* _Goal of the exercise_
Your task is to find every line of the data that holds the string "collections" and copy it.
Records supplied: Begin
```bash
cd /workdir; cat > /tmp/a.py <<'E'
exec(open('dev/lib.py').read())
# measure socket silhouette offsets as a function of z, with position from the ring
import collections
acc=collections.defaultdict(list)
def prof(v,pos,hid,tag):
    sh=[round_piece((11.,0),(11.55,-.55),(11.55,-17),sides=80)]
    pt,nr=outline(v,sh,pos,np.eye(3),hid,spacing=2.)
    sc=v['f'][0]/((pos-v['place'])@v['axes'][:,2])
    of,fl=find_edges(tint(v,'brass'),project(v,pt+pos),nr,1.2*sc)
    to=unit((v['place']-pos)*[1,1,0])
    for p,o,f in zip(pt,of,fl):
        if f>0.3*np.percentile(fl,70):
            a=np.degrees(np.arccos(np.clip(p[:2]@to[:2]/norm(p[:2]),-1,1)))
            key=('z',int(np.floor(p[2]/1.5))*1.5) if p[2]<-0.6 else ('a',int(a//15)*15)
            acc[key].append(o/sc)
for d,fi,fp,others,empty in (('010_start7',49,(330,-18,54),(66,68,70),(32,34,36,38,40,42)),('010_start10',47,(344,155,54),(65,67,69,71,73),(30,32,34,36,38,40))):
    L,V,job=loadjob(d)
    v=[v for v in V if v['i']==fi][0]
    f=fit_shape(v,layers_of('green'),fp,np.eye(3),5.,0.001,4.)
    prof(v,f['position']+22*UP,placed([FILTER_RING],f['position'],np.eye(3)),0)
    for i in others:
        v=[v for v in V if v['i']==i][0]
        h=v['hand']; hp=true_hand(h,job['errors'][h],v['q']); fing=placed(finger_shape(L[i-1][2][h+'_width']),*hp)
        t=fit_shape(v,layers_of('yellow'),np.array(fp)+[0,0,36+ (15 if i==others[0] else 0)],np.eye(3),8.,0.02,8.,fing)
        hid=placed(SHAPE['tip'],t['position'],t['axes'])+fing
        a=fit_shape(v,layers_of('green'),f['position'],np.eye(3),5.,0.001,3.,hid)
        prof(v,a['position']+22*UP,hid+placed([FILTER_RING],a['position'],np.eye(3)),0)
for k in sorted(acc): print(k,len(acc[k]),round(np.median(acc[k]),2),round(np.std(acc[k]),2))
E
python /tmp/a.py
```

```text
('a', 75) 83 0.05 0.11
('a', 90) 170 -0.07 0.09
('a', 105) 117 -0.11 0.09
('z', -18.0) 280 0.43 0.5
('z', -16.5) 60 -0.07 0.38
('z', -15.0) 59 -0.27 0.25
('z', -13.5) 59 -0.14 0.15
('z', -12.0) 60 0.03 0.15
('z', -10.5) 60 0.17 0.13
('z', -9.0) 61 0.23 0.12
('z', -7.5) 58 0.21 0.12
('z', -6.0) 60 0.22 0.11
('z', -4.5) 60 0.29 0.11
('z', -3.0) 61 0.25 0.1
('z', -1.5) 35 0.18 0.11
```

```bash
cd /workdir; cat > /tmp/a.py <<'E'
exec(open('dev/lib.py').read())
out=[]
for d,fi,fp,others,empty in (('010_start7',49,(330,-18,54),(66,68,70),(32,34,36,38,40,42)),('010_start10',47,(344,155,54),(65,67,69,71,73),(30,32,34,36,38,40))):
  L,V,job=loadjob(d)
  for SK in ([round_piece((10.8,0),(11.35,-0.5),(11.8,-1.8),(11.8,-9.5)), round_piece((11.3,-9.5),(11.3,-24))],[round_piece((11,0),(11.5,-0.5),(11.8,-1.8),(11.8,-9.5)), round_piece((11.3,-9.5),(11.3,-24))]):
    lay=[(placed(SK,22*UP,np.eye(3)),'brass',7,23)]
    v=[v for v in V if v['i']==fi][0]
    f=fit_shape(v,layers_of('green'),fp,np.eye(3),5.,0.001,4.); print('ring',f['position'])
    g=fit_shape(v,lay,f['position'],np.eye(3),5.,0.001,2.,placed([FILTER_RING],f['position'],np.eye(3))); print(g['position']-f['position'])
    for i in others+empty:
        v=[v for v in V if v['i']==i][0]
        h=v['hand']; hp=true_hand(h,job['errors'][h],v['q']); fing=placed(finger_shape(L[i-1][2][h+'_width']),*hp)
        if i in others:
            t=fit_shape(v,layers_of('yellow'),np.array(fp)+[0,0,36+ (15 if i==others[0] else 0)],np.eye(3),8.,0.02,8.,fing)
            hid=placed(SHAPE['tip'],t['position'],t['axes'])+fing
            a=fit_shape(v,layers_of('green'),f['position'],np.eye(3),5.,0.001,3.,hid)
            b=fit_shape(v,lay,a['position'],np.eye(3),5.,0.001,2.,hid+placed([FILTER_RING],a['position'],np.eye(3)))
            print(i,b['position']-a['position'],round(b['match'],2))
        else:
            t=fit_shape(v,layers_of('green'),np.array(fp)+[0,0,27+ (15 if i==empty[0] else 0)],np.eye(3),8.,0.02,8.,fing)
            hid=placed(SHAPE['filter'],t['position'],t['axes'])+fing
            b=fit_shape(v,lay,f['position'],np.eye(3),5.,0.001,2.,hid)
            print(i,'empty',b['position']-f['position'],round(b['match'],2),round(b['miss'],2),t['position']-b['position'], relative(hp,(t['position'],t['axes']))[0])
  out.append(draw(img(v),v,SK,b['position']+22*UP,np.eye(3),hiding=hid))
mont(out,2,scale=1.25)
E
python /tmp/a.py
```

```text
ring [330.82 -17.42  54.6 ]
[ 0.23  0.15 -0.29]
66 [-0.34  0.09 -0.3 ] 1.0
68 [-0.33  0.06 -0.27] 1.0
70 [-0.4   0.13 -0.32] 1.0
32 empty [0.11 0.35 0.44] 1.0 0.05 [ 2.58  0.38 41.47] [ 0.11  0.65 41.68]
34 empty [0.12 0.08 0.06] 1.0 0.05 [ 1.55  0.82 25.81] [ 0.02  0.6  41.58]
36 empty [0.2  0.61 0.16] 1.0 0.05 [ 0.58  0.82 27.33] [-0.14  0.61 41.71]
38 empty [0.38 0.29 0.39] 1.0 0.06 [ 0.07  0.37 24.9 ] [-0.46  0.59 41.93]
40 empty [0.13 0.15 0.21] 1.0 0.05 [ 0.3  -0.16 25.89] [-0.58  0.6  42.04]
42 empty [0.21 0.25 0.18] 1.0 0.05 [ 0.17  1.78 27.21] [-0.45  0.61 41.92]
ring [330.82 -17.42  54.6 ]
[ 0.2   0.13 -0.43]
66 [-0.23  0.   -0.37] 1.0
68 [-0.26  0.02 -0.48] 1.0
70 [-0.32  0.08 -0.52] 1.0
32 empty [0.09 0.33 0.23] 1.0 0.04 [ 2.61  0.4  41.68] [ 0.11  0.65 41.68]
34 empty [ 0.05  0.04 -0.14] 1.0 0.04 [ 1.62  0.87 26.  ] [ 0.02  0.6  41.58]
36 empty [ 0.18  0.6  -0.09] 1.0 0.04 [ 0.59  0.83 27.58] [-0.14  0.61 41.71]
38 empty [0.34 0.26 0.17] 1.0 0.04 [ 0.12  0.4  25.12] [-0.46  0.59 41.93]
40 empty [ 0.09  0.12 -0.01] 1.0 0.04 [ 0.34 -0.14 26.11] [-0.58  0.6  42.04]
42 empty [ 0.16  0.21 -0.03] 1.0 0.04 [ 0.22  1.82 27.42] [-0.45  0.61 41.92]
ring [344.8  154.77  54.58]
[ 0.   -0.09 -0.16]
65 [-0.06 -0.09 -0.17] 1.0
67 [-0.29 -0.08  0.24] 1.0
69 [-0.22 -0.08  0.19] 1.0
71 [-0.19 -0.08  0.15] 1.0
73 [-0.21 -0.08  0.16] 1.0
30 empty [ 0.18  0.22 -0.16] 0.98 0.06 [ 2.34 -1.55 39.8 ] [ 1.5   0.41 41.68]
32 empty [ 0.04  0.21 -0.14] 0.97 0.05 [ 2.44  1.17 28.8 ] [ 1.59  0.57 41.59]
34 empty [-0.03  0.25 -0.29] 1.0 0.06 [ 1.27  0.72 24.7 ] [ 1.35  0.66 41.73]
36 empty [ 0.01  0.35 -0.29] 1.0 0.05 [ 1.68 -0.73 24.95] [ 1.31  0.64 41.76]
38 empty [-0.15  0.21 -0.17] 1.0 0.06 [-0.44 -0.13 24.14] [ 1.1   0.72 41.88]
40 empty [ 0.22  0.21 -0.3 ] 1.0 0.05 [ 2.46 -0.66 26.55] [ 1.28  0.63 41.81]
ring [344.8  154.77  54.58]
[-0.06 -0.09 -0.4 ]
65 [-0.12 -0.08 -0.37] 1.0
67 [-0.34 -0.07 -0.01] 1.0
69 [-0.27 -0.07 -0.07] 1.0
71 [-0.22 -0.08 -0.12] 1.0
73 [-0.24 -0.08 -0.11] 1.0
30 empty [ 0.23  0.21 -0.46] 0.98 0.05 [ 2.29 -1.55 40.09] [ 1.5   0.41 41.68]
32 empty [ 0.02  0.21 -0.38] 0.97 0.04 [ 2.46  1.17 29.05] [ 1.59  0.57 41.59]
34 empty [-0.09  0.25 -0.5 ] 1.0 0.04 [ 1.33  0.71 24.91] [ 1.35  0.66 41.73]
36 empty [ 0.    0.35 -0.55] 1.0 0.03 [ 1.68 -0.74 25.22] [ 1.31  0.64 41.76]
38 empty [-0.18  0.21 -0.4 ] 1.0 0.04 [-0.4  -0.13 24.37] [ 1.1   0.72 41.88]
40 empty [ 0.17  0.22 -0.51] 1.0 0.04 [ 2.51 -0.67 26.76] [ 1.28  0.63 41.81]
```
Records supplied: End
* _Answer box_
import collections
acc=collections.defaultdict(list)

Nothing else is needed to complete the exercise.